Druga połowa lata jest czasem kwitnienia różnych polnych kwiatów. Różnokolorowe są łąki, pastwiska, a także pobocza i przydrożne rowy. W dzieciństwie miałam zwyczaj zbierania różnych kwiatów z przydrożnych rowów do bukietów. Sprawdzałam, które nadawały się do wazonu, a które na suche bukiety.
Rośliną, która zawsze zwracała moją uwagę, była licznie występująca na poboczach dróg cykoria podróżnik. Roślina o bardzo ciekawych kwiatach, które niestety nie nadawały się ani do wazonu, ani do zasuszenia.

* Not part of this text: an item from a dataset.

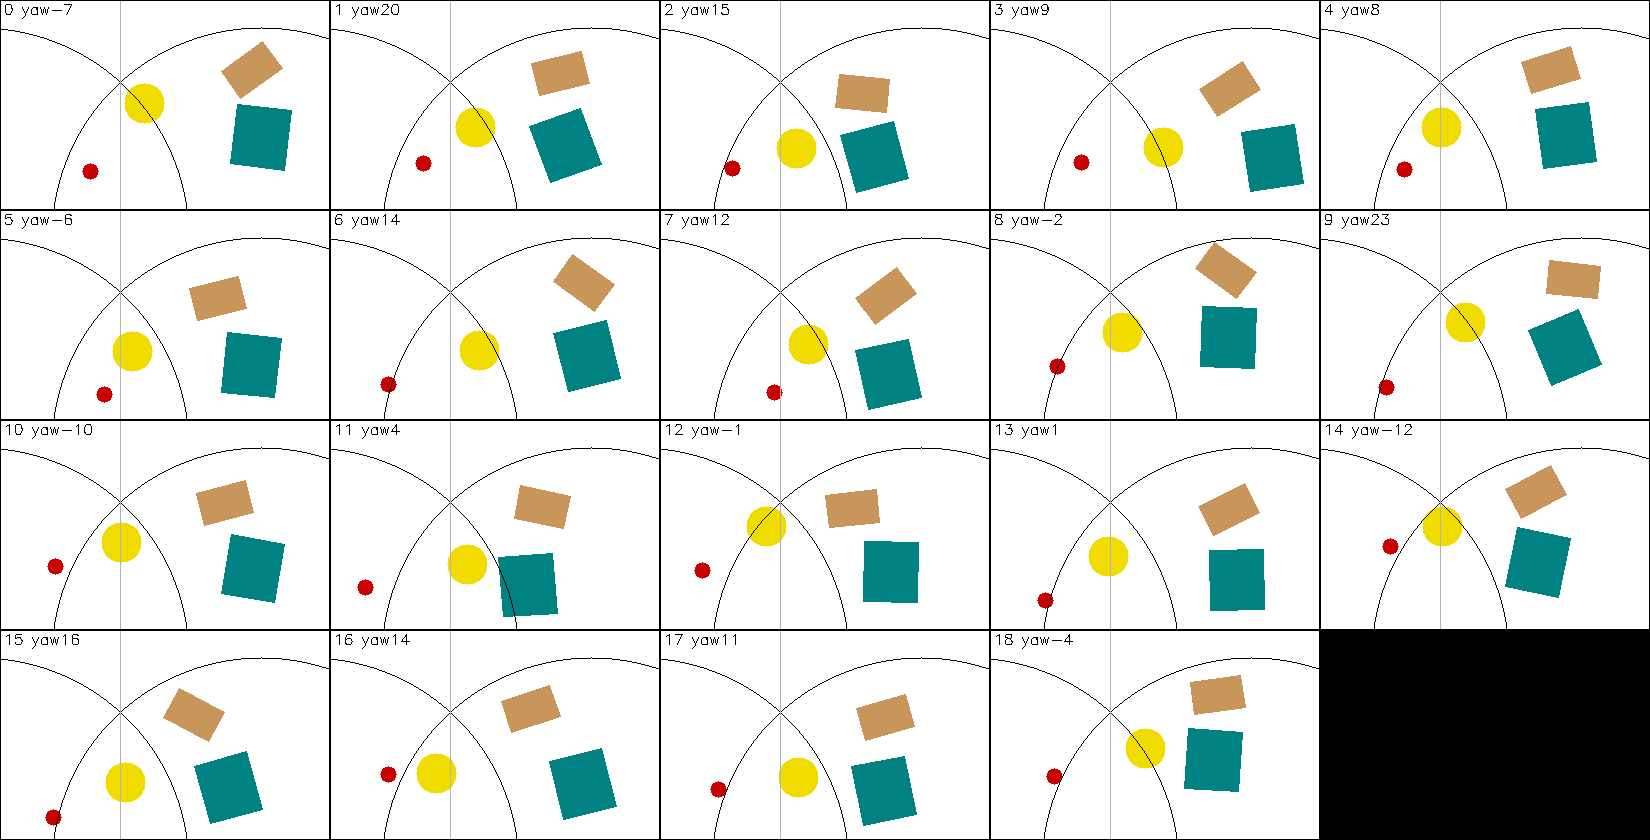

Cykoria podróżnik (Cichorium intybus) to gatunek rośliny, która należy do rodziny astrowatych (asteraceae). Roślina zwana jest błękitnym podróżnikiem. Jej rodzimym obszarem występowania jest znaczna część Europy, Azji oraz Algieria i Tunezja w Afryce Północnej. Jednak, jak na podróżnika przystało, rozprzestrzeniła się po wszystkich kontynentach za wyjątkiem Antarktydy. Bardzo też jest popularna w Polsce.
Cykoria podróżnik nie jest rośliną wymagającą co do gleby. Rośnie na glebach piaszczystych i kamienistych. Można często ją spotkać na poboczach dróg, nasypach, ugorach, łąkach i obrzeżach pól uprawnych.
Jest rośliną używaną w ziołolecznictwie od czasów prehistorycznych. Do dziś stosowana jest w mieszankach ziołowych do leczenia zaburzeń trawienia i w ogólnym osłabieniu. Korzeń cykorii po osuszeniu, zmieleniu i uprażeniu może być używany jako składnik kawy zbożowej.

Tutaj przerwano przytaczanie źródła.